Świat bez Google'a
Przez prawie godzinę w czwartek około 14% użytkowników najpopularniejszej wyszukiwarki internetowej Google nie mogło się nią posługiwać, co pociągnęło za sobą reakcję łańcuchową w postaci gorszego działania wielu stron i portali.
Przez prawie godzinę w czwartek około
14% użytkowników najpopularniejszej wyszukiwarki internetowej Google nie mogło się nią posługiwać, co pociągnęło za sobą reakcję
łańcuchową w postaci gorszego działania wielu stron i portali.
Nie działała również poczta elektroniczna obsługiwana przez Google
oraz wiele innych usług tej firmy mającej swoją siedzibę w
Mountain View, w Kalifornii. Niepełna była także funkcjonalność telefonów pracujących pod kontrolą systemu Google Android, w których podstawowe funkcje są silnie powiązane z usługami Google'a.

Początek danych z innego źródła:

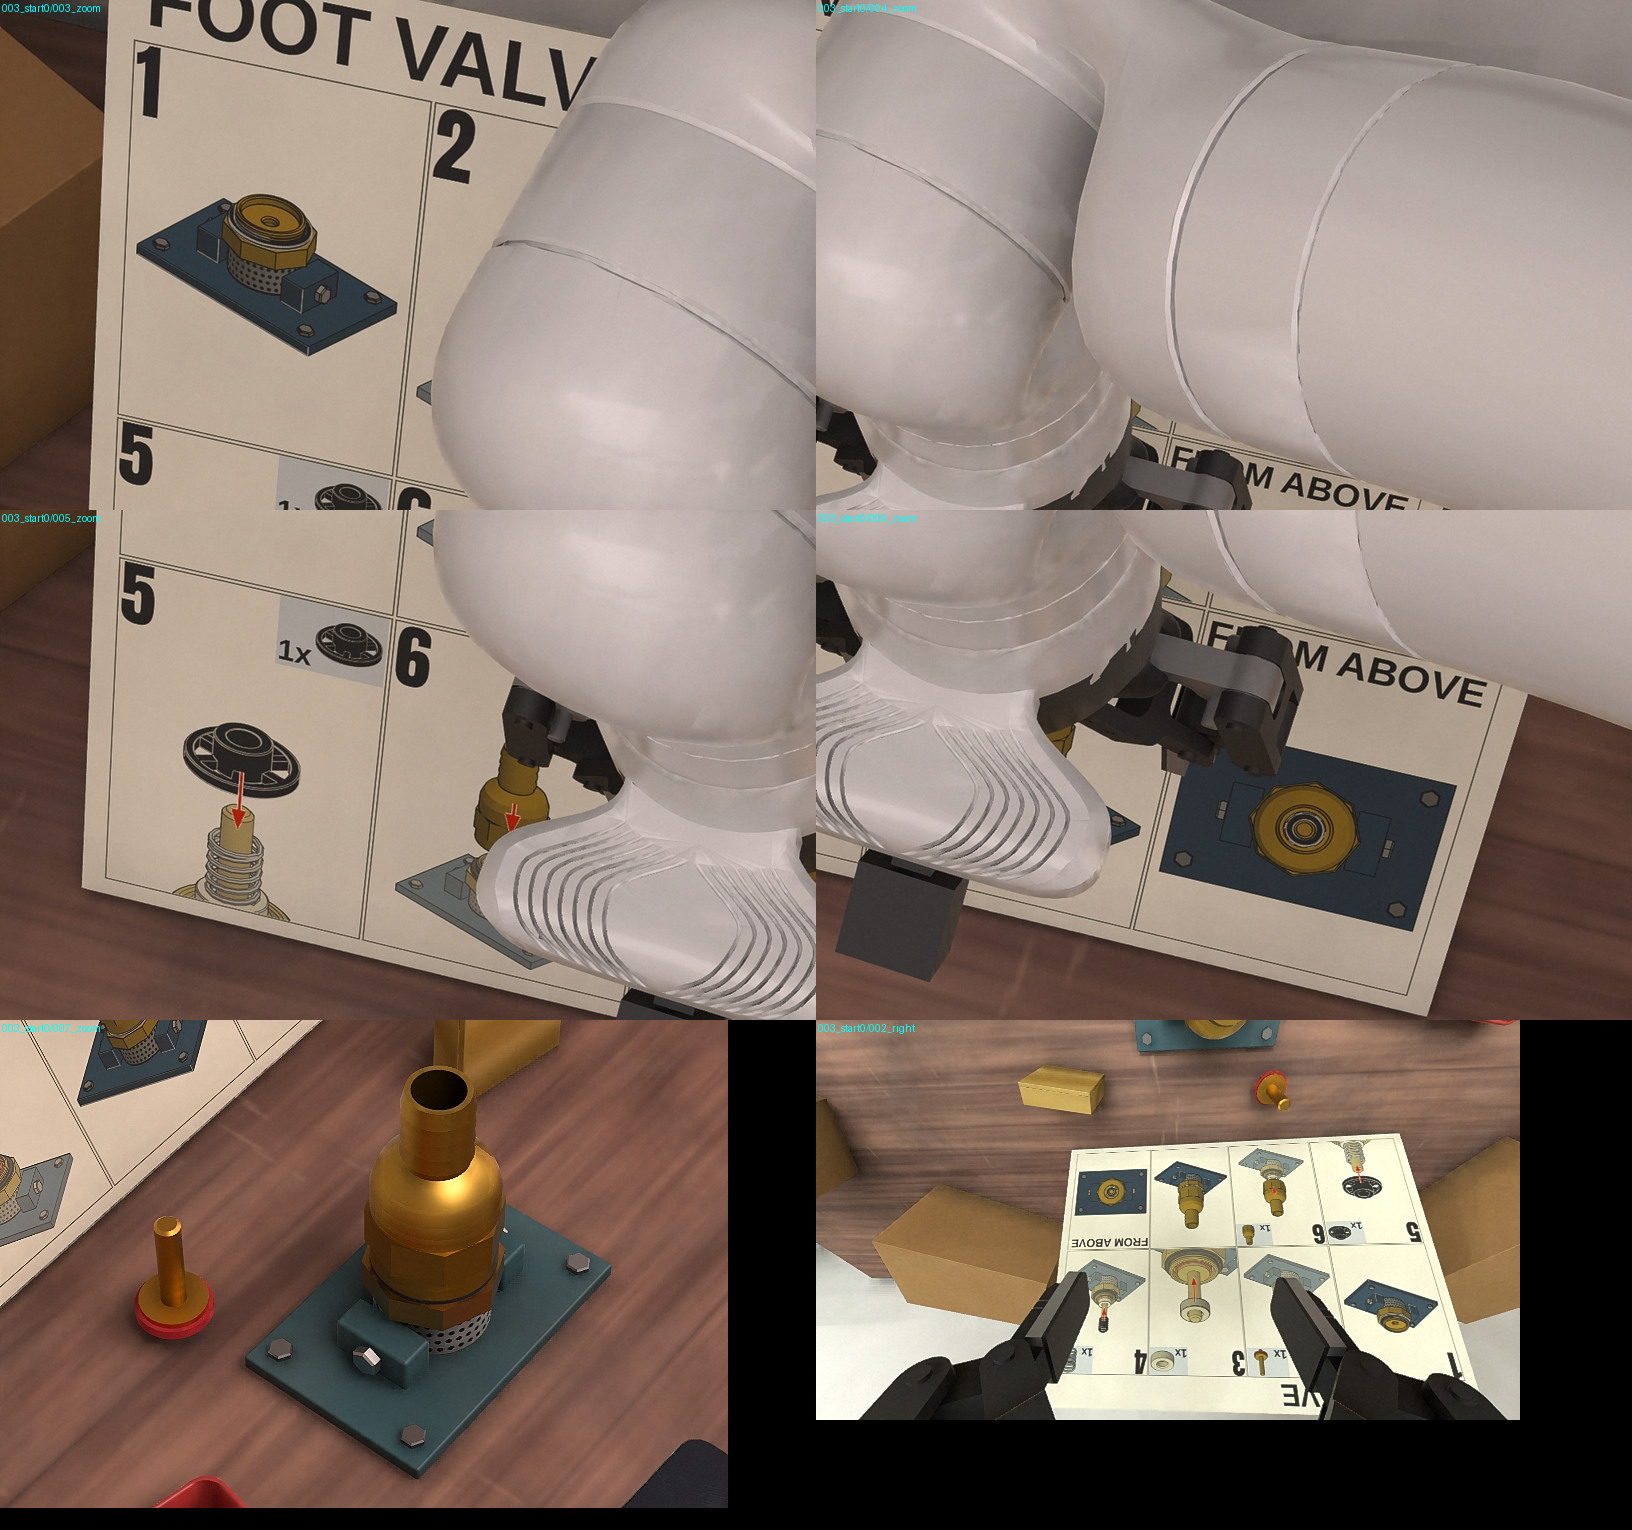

Jak powiedział wiceprezes Google Inc., Urs Hoelzle, przerwy w
funkcjonowaniu rozpoczęły się o godzinie 10:48 czasu Wschodniego Wybrzeża USA (16:48 czasu polskiego) i były spowodowane czasowym
przeciążeniem serwerów w Azji. Awaria uświadomiła wielu osobom, które wyrażały swoje
niezadowolenie na forach internetowych, zakres uzależnienia od
usług tej wyszukiwarki.
Z usług Google korzystają setki milionów osób na całym świecie i
nawet jeśli awaria dotyka ich niewielkiego procentu, skutki mogą
być bardzo rozległe. Ocenia się, że tylko w Stanach Zjednoczonych
Google realizuje ponad 9 mld wyszukiwań miesięcznie.
Hoelzle zapewnił, że firma dołoży wszelkich starań aby uniknąć
podobnej sytuacji w przyszłości.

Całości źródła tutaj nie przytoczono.